4.4. Indemnification of Investors. In addition to the indemnity provided in the Registration Rights Agreement, the Company and each Selling Stockholder hereby agree to the following indemnification of the Investors:
(a) The Company will indemnify and hold the Investors and their respective directors, officers, shareholders, partners, employees and agents (each, an “Investor Party”) harmless from any and all Losses that any such Investor Party may suffer or incur as a result of or relating to any misrepresentation, breach or inaccuracy of any representation, warranty, covenant or agreement made by the Company in any Transaction Document. In addition to the indemnity contained herein, the Company will reimburse each Investor Party for its reasonable legal and other expenses (including the cost of any investigation, preparation and travel in connection therewith) incurred in connection therewith, as such expenses are incurred.
(b) Each Selling Stockholder will severally and jointly indemnify and hold each of the Company and each Investor Party harmless from any and all Losses that the Company or any such Investor Party may suffer or incur as a result of or relating to any misrepresentation, breach or inaccuracy of any representation, warranty, covenant or agreement made by such Selling Stockholder in any Transaction Document.

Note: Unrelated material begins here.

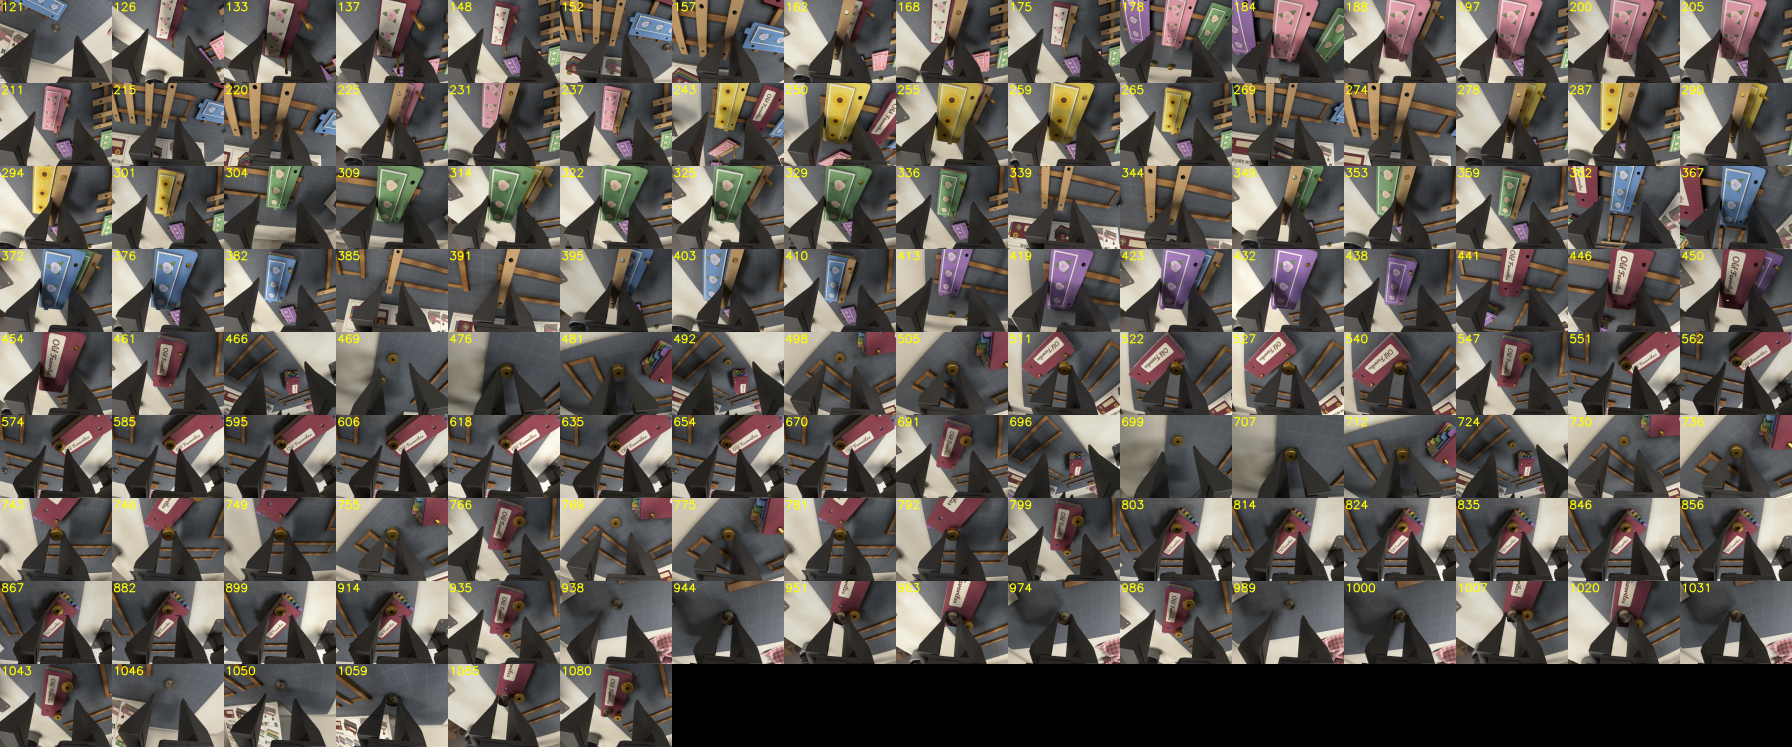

In addition, such Selling Stockholder will severally and jointly reimburse each of the Company and each Investor Party for its reasonable legal and other expenses (including the cost of any investigation, preparation and travel in connection therewith) incurred in connection therewith, as such expenses are incurred.
(c) Except as otherwise set forth herein, the mechanics and procedures with respect to the rights and obligations under this Section 4.7 shall be the same as those set forth in Section 5 of the Registration Rights Agreement.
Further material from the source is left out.